Toute la nuit, je ressens à la main gauche les vibrations de la dague dans les craquements de cartilage du larynx de la pauvre ribaude. Le mouvement oscillatoire de la lame remonte en ondes le long de mon bras, vibre à mon épaule, m’atteint la tête ! Quand je me retourne dans le lit, mes pensées s’ébrouent comme la poudre de pierre autour du calot de Dimenche. Je pourrais moi-même me condamner à être brûlé et mis en cendre ! L’évocation de mon crime est telle que je crois entendre des bruits d’épées tombant sur le palier mais c’est le ronflement de maître Guillaume dans la chambre d’à côté. Trassecaille dort sous les toits. La nuit est étoilée. Je me tourne sur le dos et regarde le plafond. Un écho sonne et sonne dans ma chair entière où brille la croix d’un cimetière. J’ai refusé les battements divins du ciel. J’ai faussé les poids de la balance. Certain de ma ruine, je suis comme un tisserand qui tiendrait dans sa main de la laine enflammée ! Les ombres de la chambre questionnent en vain mon insomnie.

Le lendemain matin, je descends en me frottant les yeux et j’entends Gilles dire au chanoine : « C’est un onguent à base de plantes calmantes que m’a conseillé l’apothicaire d’Andry Courault. Vous savez, le procureur parisien du roi René qui loge près d’ici à l’enseigne du Lion d’Or. D’ailleurs, ce procureur aimerait vous rencontrer pour savoir si cette année vous “ferez taverne” du surplus de l’an dernier.

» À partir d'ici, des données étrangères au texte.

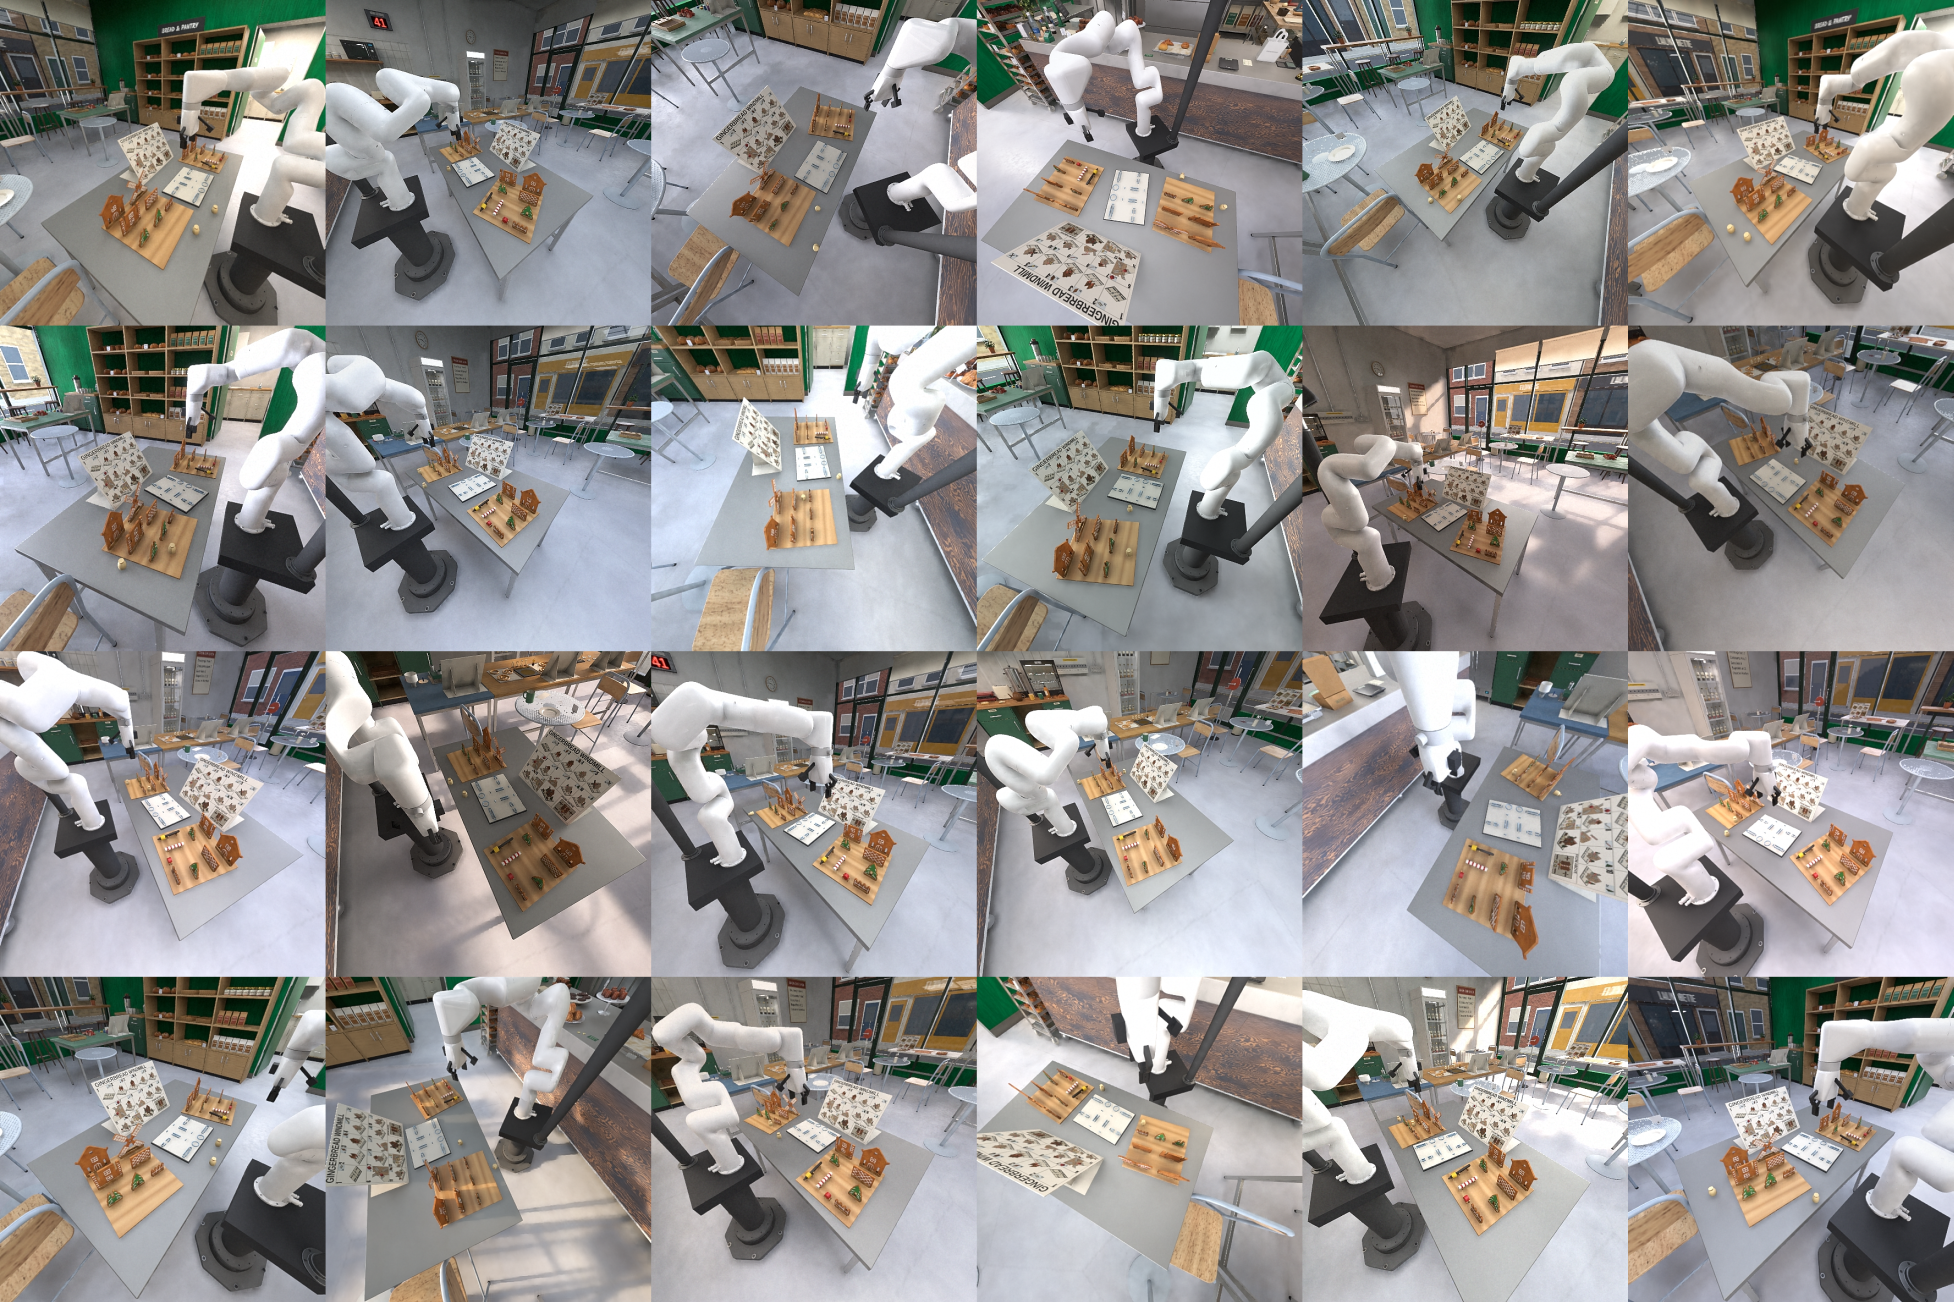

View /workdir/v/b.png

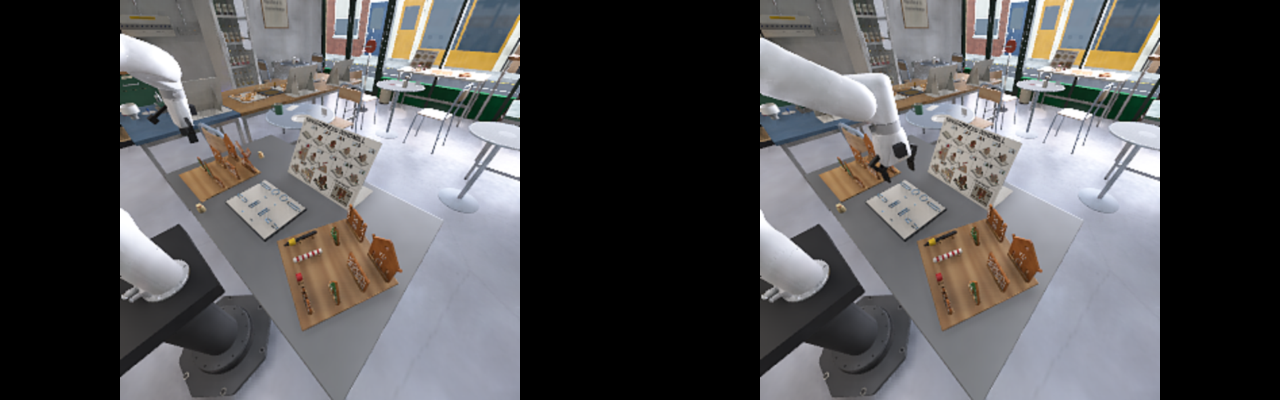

Il voudrait acheter quelques fûts de vos vignes du Clos aux bourgeois et des bocaux de confiture de cerises du cloître. »

J’entends un bruit de banc qu’on approche puis :

« Là, chanoine… Donnez-moi vos mains et essayez de détendre vos doigts. Je vais vous les masser. Voilà, c’est bien, ça vient. »

J’arrive en bas et mon tuteur, dans son fauteuil près de la cheminée, découvre mes chausses de la veille déchirées, mon pourpoint lacéré, mon hématome à l’œil et mes bosses au front.

— Mais que t’es t-il arrivé, François ?!

Les doigts de maître Guillaume se replient et se crispent dans ses paumes.

— Et voilà ! Tout est à recommencer…, souffle le bon bedeau à la figure de dégorgeoir de cathédrale en remontant ses lourdes lunettes sur son vilain nez tandis que je sors par la porte donnant rue Saint-Jacques.